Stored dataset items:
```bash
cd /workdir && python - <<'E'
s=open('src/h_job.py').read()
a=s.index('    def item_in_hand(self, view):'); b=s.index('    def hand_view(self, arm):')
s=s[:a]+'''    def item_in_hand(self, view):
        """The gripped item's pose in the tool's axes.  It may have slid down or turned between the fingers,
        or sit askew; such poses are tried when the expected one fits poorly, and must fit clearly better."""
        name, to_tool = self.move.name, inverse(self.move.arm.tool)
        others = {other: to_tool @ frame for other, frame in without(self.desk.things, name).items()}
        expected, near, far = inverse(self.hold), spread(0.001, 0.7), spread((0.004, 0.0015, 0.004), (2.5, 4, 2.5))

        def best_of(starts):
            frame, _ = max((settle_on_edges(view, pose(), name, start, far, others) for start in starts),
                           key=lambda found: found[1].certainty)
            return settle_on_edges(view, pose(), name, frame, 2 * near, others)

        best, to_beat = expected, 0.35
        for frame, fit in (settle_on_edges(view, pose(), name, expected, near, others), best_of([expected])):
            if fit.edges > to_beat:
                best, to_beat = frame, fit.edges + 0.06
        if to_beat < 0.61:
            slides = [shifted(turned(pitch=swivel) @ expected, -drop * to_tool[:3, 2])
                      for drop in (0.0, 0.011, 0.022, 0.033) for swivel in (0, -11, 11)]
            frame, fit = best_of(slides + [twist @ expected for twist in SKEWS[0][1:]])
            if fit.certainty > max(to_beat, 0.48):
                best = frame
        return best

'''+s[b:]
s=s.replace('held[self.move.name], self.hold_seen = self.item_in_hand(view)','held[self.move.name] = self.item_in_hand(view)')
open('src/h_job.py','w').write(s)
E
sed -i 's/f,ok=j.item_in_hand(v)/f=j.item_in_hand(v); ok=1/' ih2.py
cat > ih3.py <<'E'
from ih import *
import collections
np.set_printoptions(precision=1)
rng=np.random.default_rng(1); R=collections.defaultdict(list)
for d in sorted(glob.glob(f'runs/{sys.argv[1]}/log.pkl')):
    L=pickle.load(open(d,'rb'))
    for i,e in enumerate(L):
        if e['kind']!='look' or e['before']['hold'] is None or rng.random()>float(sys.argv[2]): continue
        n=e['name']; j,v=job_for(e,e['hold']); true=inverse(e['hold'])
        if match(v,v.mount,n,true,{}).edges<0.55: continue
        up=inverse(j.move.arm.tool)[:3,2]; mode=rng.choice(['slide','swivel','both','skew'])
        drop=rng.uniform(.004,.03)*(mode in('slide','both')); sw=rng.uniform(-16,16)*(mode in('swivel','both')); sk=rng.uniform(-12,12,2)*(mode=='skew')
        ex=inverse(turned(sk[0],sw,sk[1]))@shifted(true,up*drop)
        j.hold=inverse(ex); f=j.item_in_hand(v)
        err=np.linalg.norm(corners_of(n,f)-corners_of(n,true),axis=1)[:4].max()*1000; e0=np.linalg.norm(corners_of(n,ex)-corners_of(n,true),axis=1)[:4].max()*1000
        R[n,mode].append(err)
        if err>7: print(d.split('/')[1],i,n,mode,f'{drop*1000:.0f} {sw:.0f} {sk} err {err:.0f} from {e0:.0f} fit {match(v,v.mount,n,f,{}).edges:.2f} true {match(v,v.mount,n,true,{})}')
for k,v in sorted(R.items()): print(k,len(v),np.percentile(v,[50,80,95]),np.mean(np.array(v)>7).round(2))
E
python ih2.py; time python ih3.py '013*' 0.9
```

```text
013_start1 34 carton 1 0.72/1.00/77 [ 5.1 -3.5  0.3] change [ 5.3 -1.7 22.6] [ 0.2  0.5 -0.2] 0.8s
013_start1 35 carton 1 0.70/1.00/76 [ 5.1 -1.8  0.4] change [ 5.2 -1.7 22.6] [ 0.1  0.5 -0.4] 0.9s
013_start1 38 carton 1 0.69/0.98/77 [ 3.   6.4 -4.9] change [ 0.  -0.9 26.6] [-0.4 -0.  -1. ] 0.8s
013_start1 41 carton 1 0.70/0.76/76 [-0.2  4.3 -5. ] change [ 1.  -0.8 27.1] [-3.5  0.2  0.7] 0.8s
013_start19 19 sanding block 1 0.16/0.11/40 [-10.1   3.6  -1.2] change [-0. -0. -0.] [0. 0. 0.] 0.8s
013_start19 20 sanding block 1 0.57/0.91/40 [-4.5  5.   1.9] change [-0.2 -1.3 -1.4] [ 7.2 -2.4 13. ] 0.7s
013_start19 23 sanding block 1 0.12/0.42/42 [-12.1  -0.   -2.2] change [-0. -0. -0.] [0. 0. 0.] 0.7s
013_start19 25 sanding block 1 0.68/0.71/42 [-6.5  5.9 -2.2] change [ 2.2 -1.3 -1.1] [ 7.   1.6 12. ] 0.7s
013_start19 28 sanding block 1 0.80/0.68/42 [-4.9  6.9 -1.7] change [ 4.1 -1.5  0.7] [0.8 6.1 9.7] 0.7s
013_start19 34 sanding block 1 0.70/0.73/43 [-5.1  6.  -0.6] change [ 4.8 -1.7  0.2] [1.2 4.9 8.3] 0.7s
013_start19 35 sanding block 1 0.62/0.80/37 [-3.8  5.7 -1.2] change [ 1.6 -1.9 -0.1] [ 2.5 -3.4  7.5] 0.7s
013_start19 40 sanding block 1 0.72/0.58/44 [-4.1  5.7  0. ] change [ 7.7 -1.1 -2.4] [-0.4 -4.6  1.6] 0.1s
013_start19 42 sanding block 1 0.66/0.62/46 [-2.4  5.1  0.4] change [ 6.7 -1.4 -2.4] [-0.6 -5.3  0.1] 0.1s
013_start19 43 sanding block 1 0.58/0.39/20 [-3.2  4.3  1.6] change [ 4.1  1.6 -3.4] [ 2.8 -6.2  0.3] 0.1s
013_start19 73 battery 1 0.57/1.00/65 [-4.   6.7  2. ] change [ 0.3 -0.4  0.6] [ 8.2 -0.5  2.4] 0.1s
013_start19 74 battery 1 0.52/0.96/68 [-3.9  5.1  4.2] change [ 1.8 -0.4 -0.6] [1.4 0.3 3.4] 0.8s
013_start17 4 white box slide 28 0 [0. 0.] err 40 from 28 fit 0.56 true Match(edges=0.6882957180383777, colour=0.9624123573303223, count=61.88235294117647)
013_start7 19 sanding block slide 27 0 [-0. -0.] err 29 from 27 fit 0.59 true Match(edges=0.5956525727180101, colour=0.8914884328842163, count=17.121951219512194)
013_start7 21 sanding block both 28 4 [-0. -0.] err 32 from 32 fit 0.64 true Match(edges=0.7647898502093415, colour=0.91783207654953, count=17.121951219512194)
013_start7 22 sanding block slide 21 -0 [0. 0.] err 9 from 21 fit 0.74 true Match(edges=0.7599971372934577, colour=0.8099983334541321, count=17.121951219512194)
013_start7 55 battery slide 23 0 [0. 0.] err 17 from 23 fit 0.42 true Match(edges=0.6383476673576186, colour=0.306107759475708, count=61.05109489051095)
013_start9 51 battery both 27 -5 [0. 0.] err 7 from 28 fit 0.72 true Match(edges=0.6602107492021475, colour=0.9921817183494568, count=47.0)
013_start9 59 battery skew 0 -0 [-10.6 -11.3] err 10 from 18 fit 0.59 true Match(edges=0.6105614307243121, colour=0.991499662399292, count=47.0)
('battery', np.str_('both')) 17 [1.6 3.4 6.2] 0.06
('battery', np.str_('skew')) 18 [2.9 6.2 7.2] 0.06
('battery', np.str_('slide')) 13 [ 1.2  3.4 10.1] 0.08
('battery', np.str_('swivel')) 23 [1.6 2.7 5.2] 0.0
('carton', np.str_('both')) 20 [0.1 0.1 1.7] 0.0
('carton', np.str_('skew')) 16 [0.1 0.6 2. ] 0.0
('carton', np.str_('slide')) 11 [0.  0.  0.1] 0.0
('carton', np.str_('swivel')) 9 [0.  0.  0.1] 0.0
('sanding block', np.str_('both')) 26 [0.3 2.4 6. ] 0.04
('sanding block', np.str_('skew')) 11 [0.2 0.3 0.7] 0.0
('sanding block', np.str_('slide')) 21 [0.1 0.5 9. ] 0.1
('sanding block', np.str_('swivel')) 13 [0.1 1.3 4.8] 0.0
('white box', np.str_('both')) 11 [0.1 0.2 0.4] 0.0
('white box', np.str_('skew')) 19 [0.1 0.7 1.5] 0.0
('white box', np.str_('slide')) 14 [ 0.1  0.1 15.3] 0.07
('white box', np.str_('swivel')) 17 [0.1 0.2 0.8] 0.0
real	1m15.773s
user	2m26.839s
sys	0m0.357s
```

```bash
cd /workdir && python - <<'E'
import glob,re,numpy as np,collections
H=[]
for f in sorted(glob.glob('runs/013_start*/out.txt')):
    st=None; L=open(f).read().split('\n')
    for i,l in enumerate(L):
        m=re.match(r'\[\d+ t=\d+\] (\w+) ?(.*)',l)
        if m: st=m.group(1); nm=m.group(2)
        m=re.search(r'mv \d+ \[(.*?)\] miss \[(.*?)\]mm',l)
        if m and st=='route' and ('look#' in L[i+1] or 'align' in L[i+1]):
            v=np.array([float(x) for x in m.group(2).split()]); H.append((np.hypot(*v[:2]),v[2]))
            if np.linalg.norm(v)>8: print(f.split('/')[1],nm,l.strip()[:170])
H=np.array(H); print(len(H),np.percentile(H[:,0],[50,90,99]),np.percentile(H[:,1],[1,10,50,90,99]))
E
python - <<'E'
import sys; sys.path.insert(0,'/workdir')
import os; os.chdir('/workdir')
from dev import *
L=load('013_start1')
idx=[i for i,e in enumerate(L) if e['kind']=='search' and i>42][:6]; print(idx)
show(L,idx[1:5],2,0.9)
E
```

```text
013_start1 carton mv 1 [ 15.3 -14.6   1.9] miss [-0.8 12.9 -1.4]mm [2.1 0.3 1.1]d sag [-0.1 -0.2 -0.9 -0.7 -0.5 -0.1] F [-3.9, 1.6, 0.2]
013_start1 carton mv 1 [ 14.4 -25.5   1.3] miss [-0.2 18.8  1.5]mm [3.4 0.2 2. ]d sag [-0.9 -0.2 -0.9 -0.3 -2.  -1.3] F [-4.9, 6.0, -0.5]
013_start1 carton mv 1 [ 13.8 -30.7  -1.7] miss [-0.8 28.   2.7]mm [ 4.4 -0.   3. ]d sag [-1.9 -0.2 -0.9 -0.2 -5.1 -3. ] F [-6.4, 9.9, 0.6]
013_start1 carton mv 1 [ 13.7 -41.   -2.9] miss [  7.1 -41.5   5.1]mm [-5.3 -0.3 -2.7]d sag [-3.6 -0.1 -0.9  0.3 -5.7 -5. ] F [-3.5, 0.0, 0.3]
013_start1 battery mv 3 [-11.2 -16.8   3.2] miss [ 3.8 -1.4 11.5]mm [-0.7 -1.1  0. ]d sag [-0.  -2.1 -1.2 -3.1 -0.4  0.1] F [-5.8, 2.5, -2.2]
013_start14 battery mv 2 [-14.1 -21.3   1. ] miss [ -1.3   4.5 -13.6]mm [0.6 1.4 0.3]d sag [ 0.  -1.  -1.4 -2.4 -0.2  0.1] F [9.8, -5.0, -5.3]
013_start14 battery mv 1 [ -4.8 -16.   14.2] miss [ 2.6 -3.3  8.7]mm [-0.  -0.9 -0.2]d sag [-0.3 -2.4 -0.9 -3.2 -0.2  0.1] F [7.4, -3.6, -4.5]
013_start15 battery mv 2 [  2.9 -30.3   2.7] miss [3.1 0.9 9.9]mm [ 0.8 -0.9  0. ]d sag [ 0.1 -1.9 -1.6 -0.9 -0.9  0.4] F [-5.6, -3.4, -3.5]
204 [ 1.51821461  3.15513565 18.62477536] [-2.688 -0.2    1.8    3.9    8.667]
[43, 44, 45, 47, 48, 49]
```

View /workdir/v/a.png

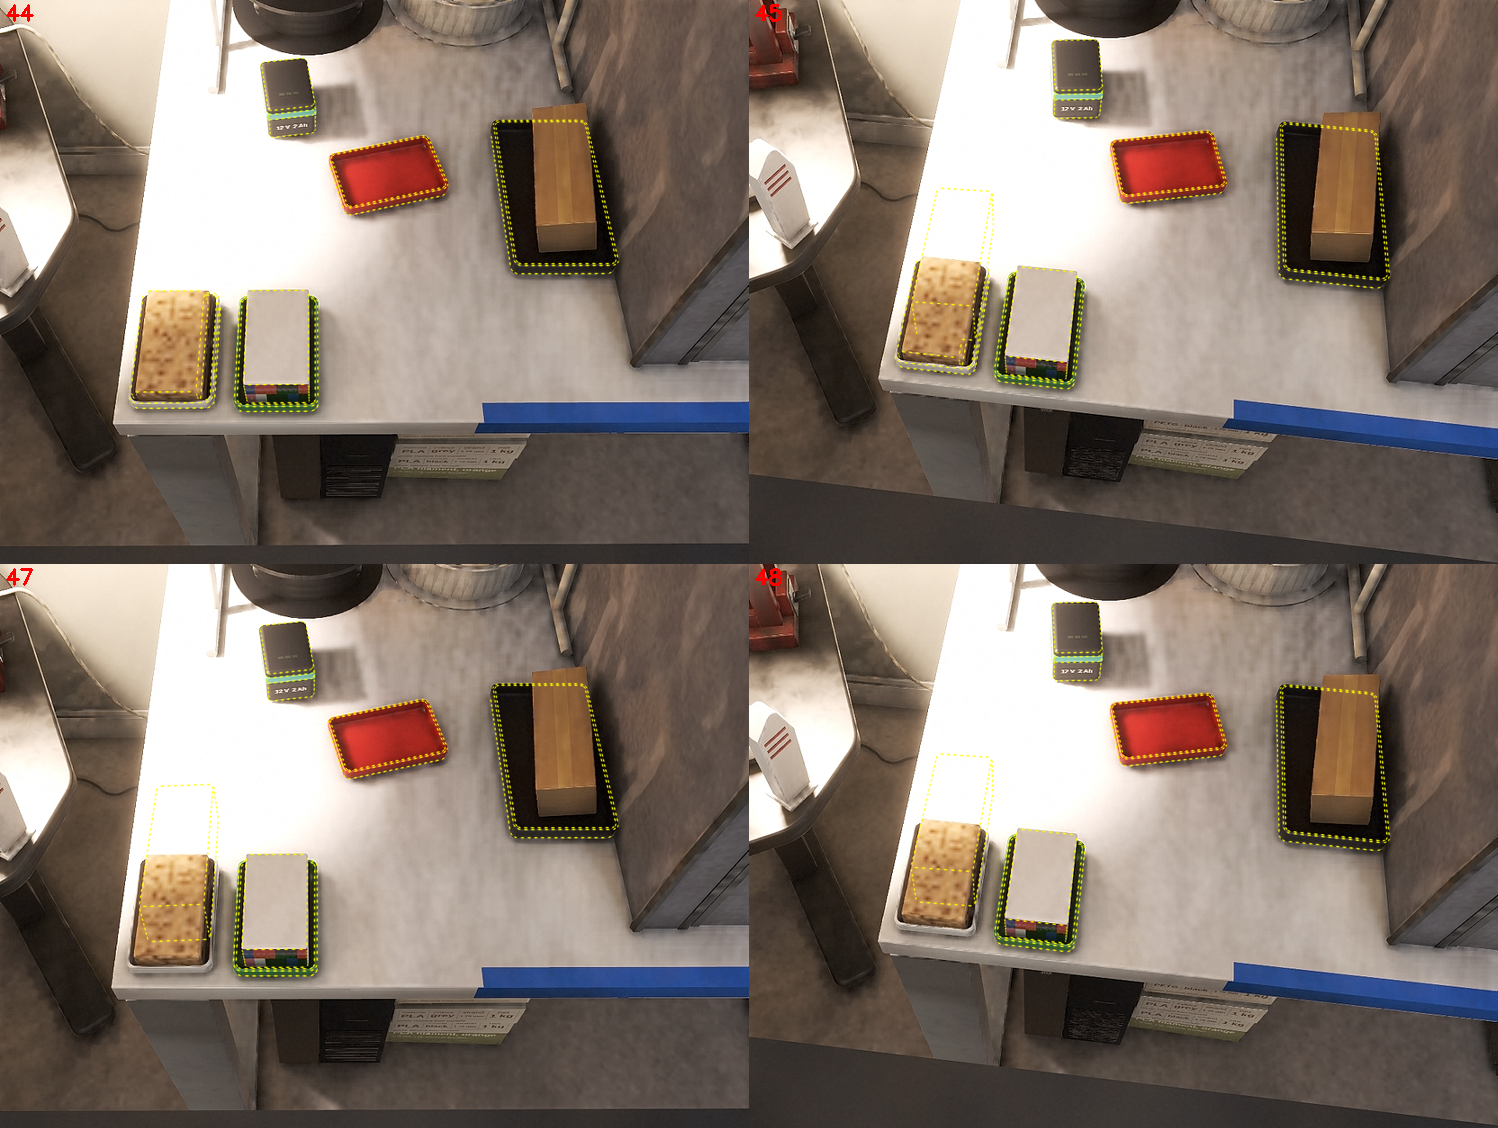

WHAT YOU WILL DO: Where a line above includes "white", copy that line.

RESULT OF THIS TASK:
013_start17 4 white box slide 28 0 [0. 0.] err 40 from 28 fit 0.56 true Match(edges=0.6882957180383777, colour=0.9624123573303223, count=61.88235294117647)
('white box', np.str_('both')) 11 [0.1 0.2 0.4] 0.0
('white box', np.str_('skew')) 19 [0.1 0.7 1.5] 0.0
('white box', np.str_('slide')) 14 [ 0.1  0.1 15.3] 0.07
('white box', np.str_('swivel')) 17 [0.1 0.2 0.8] 0.0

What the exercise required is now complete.